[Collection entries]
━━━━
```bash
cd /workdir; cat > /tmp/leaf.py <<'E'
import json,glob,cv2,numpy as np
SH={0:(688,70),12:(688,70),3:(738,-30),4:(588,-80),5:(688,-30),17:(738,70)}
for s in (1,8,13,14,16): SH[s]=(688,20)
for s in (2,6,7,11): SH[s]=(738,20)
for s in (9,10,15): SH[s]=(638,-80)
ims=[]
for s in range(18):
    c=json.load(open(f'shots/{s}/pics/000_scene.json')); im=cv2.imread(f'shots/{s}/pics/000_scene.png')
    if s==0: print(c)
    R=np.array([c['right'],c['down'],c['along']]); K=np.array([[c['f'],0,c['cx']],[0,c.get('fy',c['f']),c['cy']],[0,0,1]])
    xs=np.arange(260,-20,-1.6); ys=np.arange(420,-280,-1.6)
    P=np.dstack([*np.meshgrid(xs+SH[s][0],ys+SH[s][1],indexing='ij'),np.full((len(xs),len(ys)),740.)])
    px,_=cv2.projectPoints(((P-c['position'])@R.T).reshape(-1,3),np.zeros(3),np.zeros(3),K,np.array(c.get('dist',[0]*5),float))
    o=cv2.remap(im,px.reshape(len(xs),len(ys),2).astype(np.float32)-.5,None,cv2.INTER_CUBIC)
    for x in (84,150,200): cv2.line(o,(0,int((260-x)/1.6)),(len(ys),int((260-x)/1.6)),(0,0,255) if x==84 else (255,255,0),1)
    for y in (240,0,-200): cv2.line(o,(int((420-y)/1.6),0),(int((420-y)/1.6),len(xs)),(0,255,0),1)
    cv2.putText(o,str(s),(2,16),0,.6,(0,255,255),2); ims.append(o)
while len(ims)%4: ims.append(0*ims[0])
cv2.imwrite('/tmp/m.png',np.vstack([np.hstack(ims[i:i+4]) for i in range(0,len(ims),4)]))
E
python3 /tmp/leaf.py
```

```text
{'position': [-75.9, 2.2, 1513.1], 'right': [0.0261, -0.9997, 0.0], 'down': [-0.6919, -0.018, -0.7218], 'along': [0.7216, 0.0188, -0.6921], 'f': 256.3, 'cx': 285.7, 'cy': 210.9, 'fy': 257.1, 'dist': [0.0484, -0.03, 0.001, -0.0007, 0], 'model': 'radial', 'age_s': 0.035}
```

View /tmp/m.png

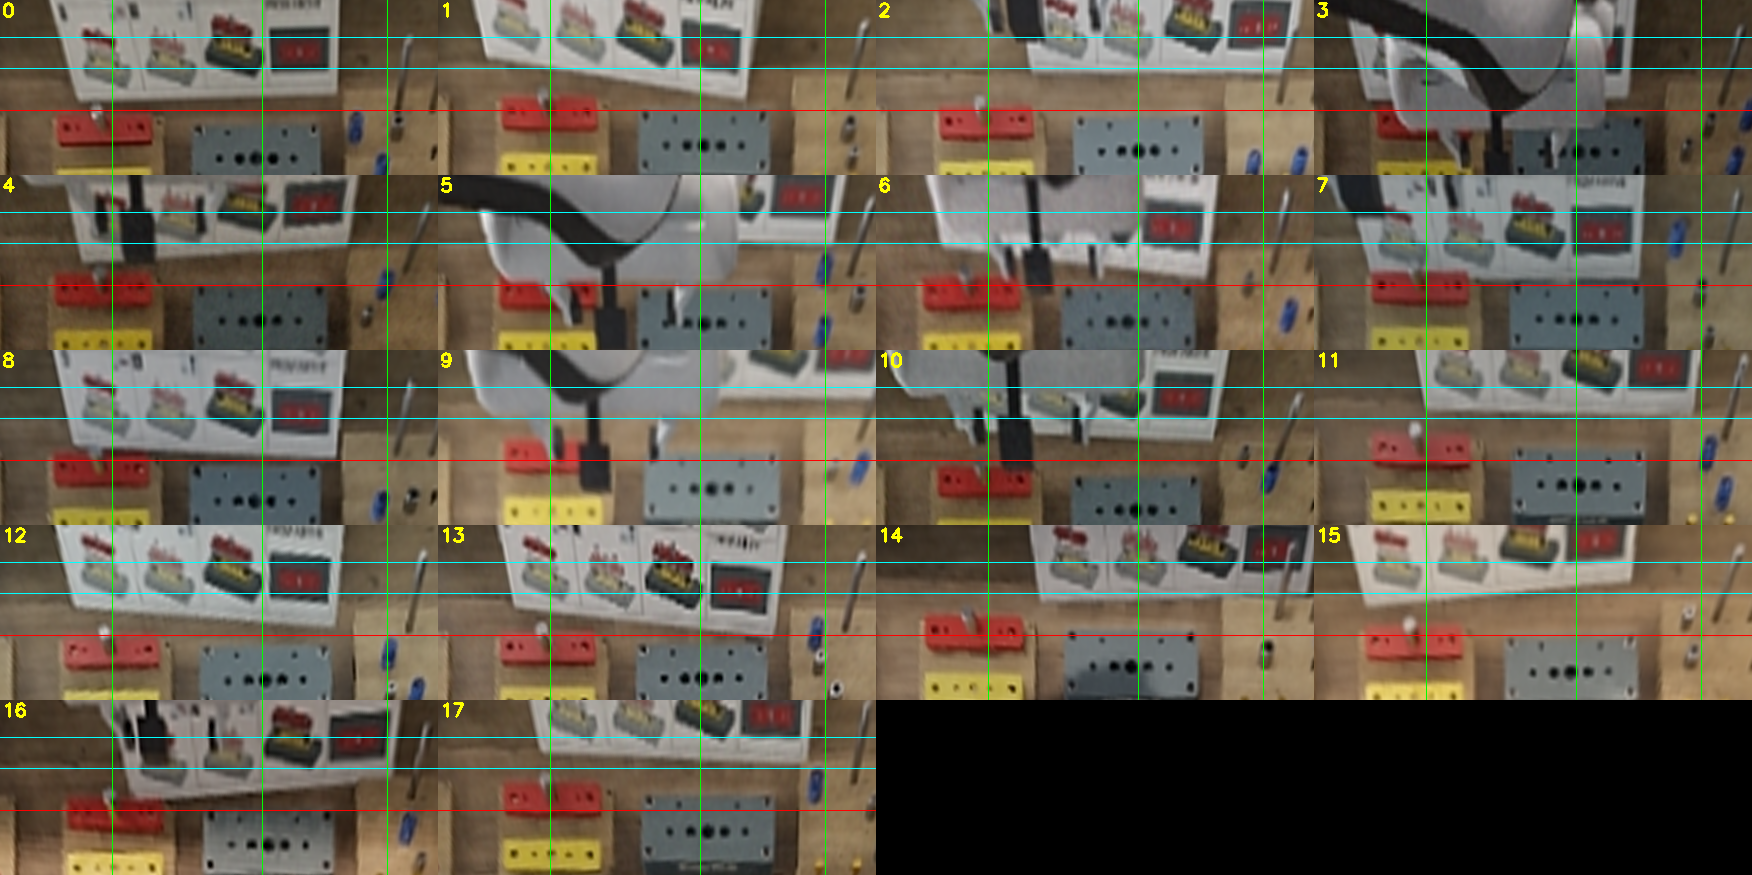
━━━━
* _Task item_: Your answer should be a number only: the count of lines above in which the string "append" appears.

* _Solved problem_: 2